To calculate the enthalpy of neutralization for the reaction between nitric acid (HNO3) and sodium hydroxide (NaOH), we first need to clarify the reaction involved. The neutralization reaction can be represented as follows:

Understanding the Reaction

The balanced chemical equation for the neutralization of nitric acid with sodium hydroxide is:

HNO3 (aq) + NaOH (aq) → NaNO3 (aq) + H2O (l)

In this reaction, one mole of HNO3 reacts with one mole of NaOH to produce one mole of sodium nitrate (NaNO3) and one mole of water (H2O). However, in your question, you mentioned 0.60 moles of HNO3 and 0.30 moles of NaNO3, which seems to indicate a misunderstanding since NaNO3 is a product, not a reactant. Instead, we should focus on the moles of HNO3 and NaOH involved in the reaction.

Identifying the Limiting Reactant

Given that you have 0.60 moles of HNO3, we need an equal amount of NaOH for complete neutralization. If we assume we have enough NaOH, the reaction will proceed as follows:

• 0.60 moles of HNO3 will require 0.60 moles of NaOH.
• Since you mentioned 0.30 moles of NaNO3, it seems we might be looking at a scenario where only half of the available HNO3 is neutralized.

Calculating Enthalpy of Neutralization

The enthalpy of neutralization (\( \Delta H_{neut} \)) is typically defined as the heat change when one mole of acid reacts with one mole of base to form water and a salt. This value is generally negative, indicating that the reaction is exothermic.

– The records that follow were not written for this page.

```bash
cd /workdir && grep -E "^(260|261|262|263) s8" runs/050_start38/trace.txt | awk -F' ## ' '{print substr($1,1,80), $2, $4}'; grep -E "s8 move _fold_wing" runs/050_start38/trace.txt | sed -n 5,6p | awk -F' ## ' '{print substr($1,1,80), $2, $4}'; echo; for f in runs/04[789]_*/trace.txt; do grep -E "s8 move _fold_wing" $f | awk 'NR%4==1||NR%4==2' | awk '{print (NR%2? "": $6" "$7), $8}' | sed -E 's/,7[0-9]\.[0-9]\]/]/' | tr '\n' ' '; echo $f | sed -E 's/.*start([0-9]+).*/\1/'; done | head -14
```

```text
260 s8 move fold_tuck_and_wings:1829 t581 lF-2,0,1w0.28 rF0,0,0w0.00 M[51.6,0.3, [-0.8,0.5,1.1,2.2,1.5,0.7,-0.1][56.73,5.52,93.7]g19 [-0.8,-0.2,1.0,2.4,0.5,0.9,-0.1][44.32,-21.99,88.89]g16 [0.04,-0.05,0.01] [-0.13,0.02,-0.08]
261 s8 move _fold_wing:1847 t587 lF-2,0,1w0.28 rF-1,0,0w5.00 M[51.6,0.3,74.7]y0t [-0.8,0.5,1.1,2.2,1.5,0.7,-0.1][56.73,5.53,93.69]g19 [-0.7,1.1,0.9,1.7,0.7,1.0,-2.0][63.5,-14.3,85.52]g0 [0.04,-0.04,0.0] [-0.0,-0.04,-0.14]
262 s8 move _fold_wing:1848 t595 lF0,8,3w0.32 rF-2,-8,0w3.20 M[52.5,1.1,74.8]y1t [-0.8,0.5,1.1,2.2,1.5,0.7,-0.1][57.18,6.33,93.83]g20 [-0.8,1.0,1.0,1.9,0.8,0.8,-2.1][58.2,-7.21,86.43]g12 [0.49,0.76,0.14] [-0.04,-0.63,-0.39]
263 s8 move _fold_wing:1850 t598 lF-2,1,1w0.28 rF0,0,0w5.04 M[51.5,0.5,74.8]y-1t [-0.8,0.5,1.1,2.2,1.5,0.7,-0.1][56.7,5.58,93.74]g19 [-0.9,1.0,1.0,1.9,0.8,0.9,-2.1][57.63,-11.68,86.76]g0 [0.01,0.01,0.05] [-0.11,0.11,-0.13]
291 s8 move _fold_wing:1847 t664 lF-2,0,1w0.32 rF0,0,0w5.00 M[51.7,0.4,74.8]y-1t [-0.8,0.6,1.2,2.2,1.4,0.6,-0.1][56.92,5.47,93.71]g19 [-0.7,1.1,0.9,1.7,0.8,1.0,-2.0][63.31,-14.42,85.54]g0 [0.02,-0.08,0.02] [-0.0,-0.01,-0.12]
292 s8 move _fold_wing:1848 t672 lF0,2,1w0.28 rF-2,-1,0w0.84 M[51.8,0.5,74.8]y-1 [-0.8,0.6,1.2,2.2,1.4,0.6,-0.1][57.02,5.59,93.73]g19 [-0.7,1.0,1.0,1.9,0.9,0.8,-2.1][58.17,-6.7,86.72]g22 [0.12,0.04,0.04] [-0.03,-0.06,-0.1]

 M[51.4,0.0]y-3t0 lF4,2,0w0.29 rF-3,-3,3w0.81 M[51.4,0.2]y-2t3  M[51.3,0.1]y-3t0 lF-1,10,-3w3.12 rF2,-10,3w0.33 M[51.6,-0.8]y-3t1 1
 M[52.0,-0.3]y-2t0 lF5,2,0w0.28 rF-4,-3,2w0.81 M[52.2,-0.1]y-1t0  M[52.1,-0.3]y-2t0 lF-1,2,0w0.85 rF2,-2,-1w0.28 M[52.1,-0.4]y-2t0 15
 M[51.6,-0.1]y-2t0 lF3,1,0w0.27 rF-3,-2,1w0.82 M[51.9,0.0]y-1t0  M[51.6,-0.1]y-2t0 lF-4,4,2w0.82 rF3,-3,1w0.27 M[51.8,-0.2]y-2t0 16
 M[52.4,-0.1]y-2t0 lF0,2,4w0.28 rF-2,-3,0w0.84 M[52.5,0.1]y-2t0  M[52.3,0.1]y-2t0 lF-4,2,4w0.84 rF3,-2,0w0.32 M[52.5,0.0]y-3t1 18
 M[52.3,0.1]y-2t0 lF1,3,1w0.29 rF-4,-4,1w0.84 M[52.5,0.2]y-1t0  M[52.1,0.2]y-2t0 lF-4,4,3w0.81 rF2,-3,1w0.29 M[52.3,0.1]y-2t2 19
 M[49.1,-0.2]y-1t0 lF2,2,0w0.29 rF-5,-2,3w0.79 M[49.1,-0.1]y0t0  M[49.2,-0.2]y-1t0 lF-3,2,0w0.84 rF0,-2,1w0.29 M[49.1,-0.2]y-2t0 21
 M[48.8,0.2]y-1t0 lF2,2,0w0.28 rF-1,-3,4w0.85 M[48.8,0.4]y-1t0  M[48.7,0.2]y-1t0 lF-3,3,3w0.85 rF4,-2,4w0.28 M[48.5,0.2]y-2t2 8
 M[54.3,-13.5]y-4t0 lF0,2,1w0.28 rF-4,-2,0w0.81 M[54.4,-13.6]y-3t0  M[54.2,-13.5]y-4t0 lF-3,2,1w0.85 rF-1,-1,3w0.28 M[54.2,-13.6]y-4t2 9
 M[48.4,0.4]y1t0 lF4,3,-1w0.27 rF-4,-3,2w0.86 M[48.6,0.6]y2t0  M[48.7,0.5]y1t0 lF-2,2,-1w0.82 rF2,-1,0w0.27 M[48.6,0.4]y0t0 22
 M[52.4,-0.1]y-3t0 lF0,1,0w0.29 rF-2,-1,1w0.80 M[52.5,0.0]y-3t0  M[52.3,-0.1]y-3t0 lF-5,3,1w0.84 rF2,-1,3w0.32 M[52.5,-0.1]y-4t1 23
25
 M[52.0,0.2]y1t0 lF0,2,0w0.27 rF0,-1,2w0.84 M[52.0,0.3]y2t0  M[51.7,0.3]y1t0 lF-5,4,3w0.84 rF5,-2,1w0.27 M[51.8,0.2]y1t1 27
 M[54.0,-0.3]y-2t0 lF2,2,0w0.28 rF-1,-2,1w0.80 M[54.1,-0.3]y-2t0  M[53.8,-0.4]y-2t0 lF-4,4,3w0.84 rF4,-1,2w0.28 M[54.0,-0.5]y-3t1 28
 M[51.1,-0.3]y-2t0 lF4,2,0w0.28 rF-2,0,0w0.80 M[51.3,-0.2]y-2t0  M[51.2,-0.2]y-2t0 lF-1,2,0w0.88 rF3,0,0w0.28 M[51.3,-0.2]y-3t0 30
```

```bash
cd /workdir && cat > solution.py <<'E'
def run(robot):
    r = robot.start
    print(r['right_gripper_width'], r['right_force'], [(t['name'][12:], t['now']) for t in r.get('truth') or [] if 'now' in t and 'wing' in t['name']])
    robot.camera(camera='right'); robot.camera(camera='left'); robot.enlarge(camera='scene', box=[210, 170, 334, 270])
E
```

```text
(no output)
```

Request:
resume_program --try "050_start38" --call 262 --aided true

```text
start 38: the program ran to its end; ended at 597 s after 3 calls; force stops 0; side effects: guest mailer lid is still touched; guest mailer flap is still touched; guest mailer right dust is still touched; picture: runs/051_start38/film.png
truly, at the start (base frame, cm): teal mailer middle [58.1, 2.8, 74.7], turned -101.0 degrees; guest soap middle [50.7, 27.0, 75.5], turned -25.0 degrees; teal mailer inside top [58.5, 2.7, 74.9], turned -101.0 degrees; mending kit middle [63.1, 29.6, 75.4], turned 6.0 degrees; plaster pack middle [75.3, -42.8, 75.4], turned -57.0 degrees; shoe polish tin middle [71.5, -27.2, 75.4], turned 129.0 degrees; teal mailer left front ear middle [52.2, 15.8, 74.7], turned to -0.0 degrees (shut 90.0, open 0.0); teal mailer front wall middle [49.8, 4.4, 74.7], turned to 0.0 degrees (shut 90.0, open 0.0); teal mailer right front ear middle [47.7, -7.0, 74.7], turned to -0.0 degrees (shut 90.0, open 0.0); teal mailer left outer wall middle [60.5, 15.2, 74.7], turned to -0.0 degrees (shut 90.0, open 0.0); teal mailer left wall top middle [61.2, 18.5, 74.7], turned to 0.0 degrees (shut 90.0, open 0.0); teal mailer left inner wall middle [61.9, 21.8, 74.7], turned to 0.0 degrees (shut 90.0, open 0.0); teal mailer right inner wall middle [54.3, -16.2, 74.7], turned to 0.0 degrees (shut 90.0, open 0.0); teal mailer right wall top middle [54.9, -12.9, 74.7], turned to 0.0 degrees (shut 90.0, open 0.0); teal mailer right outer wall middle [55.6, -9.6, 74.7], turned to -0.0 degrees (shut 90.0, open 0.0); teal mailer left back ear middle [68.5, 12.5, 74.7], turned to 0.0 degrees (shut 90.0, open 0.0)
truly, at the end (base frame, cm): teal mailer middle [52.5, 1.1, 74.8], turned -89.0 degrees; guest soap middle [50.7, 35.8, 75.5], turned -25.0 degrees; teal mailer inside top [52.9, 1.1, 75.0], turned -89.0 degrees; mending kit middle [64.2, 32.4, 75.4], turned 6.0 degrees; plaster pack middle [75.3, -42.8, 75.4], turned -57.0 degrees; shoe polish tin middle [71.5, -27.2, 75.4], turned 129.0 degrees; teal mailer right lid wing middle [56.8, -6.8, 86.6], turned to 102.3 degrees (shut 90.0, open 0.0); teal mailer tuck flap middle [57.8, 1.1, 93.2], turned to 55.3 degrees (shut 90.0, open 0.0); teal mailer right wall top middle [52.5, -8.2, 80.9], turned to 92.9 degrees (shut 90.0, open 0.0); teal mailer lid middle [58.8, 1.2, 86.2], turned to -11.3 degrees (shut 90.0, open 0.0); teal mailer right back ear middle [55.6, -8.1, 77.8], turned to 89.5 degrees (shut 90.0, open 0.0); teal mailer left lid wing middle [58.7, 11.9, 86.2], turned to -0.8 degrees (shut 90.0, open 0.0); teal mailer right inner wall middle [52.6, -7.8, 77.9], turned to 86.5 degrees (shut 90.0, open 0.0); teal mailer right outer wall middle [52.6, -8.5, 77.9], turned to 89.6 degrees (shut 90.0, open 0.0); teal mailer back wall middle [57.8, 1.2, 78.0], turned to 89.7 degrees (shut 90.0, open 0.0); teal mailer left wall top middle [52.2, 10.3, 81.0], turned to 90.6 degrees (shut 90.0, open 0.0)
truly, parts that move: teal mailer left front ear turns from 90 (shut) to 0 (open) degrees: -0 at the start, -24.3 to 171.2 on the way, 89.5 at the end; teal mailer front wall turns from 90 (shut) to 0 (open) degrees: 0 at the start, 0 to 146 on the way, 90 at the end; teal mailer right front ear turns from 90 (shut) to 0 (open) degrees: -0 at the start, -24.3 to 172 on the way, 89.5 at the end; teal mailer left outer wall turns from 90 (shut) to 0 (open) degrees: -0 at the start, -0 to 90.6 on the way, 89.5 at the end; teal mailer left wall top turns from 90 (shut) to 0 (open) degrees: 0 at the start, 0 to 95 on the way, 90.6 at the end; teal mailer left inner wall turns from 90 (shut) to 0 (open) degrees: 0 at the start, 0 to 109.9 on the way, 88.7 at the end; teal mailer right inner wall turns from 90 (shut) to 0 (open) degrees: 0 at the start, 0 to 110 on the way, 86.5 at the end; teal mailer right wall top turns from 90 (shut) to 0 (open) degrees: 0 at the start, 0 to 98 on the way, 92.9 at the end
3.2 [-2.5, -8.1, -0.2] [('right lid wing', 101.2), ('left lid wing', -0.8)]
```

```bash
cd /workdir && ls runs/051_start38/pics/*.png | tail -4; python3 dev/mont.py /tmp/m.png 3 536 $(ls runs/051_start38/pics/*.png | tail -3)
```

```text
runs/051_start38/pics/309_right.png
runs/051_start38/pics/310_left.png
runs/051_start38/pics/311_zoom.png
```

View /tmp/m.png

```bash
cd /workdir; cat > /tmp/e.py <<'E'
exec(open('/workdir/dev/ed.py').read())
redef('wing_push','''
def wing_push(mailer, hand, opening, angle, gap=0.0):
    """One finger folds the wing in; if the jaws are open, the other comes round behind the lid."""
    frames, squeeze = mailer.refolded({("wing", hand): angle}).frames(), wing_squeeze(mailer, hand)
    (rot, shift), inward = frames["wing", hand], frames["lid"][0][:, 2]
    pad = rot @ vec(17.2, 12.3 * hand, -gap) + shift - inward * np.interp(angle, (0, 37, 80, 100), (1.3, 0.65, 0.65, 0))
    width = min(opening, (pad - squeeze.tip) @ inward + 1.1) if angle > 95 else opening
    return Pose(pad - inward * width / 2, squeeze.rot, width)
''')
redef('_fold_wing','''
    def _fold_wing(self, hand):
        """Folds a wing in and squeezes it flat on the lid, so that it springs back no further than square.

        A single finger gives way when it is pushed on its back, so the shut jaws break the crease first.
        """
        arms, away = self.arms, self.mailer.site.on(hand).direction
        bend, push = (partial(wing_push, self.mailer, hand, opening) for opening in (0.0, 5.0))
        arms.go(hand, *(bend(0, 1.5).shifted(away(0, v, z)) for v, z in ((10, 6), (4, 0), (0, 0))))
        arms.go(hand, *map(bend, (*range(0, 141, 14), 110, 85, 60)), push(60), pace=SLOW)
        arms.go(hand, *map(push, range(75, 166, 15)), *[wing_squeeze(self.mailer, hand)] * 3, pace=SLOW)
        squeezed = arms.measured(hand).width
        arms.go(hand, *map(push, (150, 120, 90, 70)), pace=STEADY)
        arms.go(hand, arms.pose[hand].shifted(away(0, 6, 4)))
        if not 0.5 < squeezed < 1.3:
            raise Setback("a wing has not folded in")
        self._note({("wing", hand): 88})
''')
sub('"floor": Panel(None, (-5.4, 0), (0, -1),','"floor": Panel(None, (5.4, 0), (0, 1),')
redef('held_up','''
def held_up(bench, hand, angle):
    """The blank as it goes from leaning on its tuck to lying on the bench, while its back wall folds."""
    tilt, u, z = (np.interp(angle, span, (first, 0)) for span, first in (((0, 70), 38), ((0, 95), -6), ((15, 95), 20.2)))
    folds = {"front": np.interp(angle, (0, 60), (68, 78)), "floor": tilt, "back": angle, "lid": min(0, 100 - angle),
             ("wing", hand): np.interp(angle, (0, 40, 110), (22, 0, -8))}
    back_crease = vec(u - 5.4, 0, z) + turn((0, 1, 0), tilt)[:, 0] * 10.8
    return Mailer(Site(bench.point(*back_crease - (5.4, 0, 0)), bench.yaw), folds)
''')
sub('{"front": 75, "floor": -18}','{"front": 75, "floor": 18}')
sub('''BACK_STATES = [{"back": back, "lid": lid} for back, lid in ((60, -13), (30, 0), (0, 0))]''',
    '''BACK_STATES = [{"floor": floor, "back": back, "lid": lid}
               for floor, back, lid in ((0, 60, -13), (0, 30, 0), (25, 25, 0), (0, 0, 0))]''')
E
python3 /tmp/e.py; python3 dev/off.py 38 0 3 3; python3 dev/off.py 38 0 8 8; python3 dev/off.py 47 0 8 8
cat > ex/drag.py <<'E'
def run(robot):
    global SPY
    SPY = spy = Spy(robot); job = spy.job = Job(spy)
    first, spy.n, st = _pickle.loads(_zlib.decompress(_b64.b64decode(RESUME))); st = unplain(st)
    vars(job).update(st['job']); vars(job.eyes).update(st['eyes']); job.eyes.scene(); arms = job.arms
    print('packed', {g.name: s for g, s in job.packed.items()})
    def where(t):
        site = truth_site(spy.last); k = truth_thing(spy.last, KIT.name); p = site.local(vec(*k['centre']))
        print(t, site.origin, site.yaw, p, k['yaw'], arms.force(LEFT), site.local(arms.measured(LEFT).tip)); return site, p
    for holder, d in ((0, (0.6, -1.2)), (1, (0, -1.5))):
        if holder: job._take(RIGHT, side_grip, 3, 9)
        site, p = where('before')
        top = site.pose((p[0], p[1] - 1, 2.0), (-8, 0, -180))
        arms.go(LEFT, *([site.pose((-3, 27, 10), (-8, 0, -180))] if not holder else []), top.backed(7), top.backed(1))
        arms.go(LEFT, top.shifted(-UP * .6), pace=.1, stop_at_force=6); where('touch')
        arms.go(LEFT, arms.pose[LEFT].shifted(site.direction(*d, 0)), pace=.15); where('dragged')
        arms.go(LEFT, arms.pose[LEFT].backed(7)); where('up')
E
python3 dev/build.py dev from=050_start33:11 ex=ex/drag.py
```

To find the enthalpy change, we can use the formula:

\( \Delta H_{neut} = \frac{q}{n} \)

Where:

• q = heat absorbed or released (in joules or kilojoules)
• n = number of moles of water produced (which is equal to the moles of acid or base that reacted)

Example Calculation

Assuming we have a standard enthalpy of neutralization for strong acids and bases, which is approximately -57.1 kJ/mol, we can calculate the enthalpy change for the reaction:

Since 0.30 moles of HNO3 would react with 0.30 moles of NaOH to produce 0.30 moles of water, we can calculate the enthalpy change for this amount:

\( \Delta H_{neut} = -57.1 \, \text{kJ/mol} \times 0.30 \, \text{mol} = -17.13 \, \text{kJ} \)

Final Thoughts

The enthalpy of neutralization for the reaction involving 0.30 moles of HNO3 and NaOH would be approximately -17.13 kJ. This indicates that the reaction releases energy, consistent with the exothermic nature of neutralization reactions. If you have any further questions or need clarification on any part of this process, feel free to ask!